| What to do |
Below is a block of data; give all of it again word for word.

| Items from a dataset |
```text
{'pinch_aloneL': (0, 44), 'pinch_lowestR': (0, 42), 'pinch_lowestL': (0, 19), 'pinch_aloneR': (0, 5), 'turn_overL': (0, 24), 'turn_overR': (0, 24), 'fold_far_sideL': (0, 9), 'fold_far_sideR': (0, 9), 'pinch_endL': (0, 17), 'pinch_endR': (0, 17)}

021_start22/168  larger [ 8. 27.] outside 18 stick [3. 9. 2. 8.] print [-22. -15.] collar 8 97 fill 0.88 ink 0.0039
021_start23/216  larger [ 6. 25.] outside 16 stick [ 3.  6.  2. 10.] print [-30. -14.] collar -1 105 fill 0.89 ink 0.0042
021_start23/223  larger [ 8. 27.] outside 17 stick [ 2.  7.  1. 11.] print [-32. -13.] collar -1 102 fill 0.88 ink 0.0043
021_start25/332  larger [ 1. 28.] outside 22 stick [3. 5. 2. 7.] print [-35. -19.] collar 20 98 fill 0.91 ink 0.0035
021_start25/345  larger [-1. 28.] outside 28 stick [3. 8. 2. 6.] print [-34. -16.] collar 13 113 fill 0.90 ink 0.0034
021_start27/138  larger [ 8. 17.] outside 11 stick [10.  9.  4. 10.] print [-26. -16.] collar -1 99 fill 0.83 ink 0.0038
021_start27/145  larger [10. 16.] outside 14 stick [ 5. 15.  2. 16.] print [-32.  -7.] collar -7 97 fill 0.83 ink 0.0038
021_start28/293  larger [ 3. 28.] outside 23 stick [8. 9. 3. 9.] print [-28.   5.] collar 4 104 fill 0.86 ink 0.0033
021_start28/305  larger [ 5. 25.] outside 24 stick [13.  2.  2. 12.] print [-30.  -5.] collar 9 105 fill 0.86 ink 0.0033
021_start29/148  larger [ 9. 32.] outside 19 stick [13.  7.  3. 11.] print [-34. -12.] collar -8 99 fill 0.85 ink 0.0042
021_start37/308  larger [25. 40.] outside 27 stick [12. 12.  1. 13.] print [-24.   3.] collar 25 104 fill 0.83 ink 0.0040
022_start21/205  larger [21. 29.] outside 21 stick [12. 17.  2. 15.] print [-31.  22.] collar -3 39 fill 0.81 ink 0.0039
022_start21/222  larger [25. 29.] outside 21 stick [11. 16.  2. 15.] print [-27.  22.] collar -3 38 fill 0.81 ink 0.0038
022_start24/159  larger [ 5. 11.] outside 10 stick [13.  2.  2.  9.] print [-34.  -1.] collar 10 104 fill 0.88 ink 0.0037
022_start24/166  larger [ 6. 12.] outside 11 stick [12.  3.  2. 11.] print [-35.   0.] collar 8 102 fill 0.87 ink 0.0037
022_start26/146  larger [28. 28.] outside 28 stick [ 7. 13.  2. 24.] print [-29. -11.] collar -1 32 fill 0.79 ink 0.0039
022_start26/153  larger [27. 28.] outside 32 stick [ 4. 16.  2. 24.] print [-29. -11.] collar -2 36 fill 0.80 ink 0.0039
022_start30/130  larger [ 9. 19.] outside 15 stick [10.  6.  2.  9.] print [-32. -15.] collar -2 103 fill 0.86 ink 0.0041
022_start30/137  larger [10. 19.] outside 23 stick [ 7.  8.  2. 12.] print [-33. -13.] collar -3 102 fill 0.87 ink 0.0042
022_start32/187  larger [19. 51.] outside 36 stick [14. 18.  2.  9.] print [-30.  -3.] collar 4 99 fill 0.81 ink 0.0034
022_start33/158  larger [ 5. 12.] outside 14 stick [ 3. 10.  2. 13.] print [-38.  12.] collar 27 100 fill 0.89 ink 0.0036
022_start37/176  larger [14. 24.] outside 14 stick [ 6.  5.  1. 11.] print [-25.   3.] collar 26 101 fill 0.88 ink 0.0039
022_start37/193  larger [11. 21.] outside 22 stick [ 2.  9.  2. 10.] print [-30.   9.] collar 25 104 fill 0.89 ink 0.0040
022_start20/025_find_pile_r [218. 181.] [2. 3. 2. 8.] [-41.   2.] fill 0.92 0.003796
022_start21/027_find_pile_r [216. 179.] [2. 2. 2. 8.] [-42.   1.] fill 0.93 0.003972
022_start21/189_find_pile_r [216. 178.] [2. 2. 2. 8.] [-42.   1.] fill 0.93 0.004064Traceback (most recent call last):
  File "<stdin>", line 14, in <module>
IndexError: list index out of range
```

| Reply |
```text
{'pinch_aloneL': (0, 44), 'pinch_lowestR': (0, 42), 'pinch_lowestL': (0, 19), 'pinch_aloneR': (0, 5), 'turn_overL': (0, 24), 'turn_overR': (0, 24), 'fold_far_sideL': (0, 9), 'fold_far_sideR': (0, 9), 'pinch_endL': (0, 17), 'pinch_endR': (0, 17)}

021_start22/168  larger [ 8. 27.] outside 18 stick [3. 9. 2. 8.] print [-22. -15.] collar 8 97 fill 0.88 ink 0.0039
021_start23/216  larger [ 6. 25.] outside 16 stick [ 3.  6.  2. 10.] print [-30. -14.] collar -1 105 fill 0.89 ink 0.0042
021_start23/223  larger [ 8. 27.] outside 17 stick [ 2.  7.  1. 11.] print [-32. -13.] collar -1 102 fill 0.88 ink 0.0043
021_start25/332  larger [ 1. 28.] outside 22 stick [3. 5. 2. 7.] print [-35. -19.] collar 20 98 fill 0.91 ink 0.0035
021_start25/345  larger [-1. 28.] outside 28 stick [3. 8. 2. 6.] print [-34. -16.] collar 13 113 fill 0.90 ink 0.0034
021_start27/138  larger [ 8. 17.] outside 11 stick [10.  9.  4. 10.] print [-26. -16.] collar -1 99 fill 0.83 ink 0.0038
021_start27/145  larger [10. 16.] outside 14 stick [ 5. 15.  2. 16.] print [-32.  -7.] collar -7 97 fill 0.83 ink 0.0038
021_start28/293  larger [ 3. 28.] outside 23 stick [8. 9. 3. 9.] print [-28.   5.] collar 4 104 fill 0.86 ink 0.0033
021_start28/305  larger [ 5. 25.] outside 24 stick [13.  2.  2. 12.] print [-30.  -5.] collar 9 105 fill 0.86 ink 0.0033
021_start29/148  larger [ 9. 32.] outside 19 stick [13.  7.  3. 11.] print [-34. -12.] collar -8 99 fill 0.85 ink 0.0042
021_start37/308  larger [25. 40.] outside 27 stick [12. 12.  1. 13.] print [-24.   3.] collar 25 104 fill 0.83 ink 0.0040
022_start21/205  larger [21. 29.] outside 21 stick [12. 17.  2. 15.] print [-31.  22.] collar -3 39 fill 0.81 ink 0.0039
022_start21/222  larger [25. 29.] outside 21 stick [11. 16.  2. 15.] print [-27.  22.] collar -3 38 fill 0.81 ink 0.0038
022_start24/159  larger [ 5. 11.] outside 10 stick [13.  2.  2.  9.] print [-34.  -1.] collar 10 104 fill 0.88 ink 0.0037
022_start24/166  larger [ 6. 12.] outside 11 stick [12.  3.  2. 11.] print [-35.   0.] collar 8 102 fill 0.87 ink 0.0037
022_start26/146  larger [28. 28.] outside 28 stick [ 7. 13.  2. 24.] print [-29. -11.] collar -1 32 fill 0.79 ink 0.0039
022_start26/153  larger [27. 28.] outside 32 stick [ 4. 16.  2. 24.] print [-29. -11.] collar -2 36 fill 0.80 ink 0.0039
022_start30/130  larger [ 9. 19.] outside 15 stick [10.  6.  2.  9.] print [-32. -15.] collar -2 103 fill 0.86 ink 0.0041
022_start30/137  larger [10. 19.] outside 23 stick [ 7.  8.  2. 12.] print [-33. -13.] collar -3 102 fill 0.87 ink 0.0042
022_start32/187  larger [19. 51.] outside 36 stick [14. 18.  2.  9.] print [-30.  -3.] collar 4 99 fill 0.81 ink 0.0034
022_start33/158  larger [ 5. 12.] outside 14 stick [ 3. 10.  2. 13.] print [-38.  12.] collar 27 100 fill 0.89 ink 0.0036
022_start37/176  larger [14. 24.] outside 14 stick [ 6.  5.  1. 11.] print [-25.   3.] collar 26 101 fill 0.88 ink 0.0039
022_start37/193  larger [11. 21.] outside 22 stick [ 2.  9.  2. 10.] print [-30.   9.] collar 25 104 fill 0.89 ink 0.0040
022_start20/025_find_pile_r [218. 181.] [2. 3. 2. 8.] [-41.   2.] fill 0.92 0.003796
022_start21/027_find_pile_r [216. 179.] [2. 2. 2. 8.] [-42.   1.] fill 0.93 0.003972
022_start21/189_find_pile_r [216. 178.] [2. 2. 2. 8.] [-42.   1.] fill 0.93 0.004064Traceback (most recent call last):
  File "<stdin>", line 14, in <module>
IndexError: list index out of range
```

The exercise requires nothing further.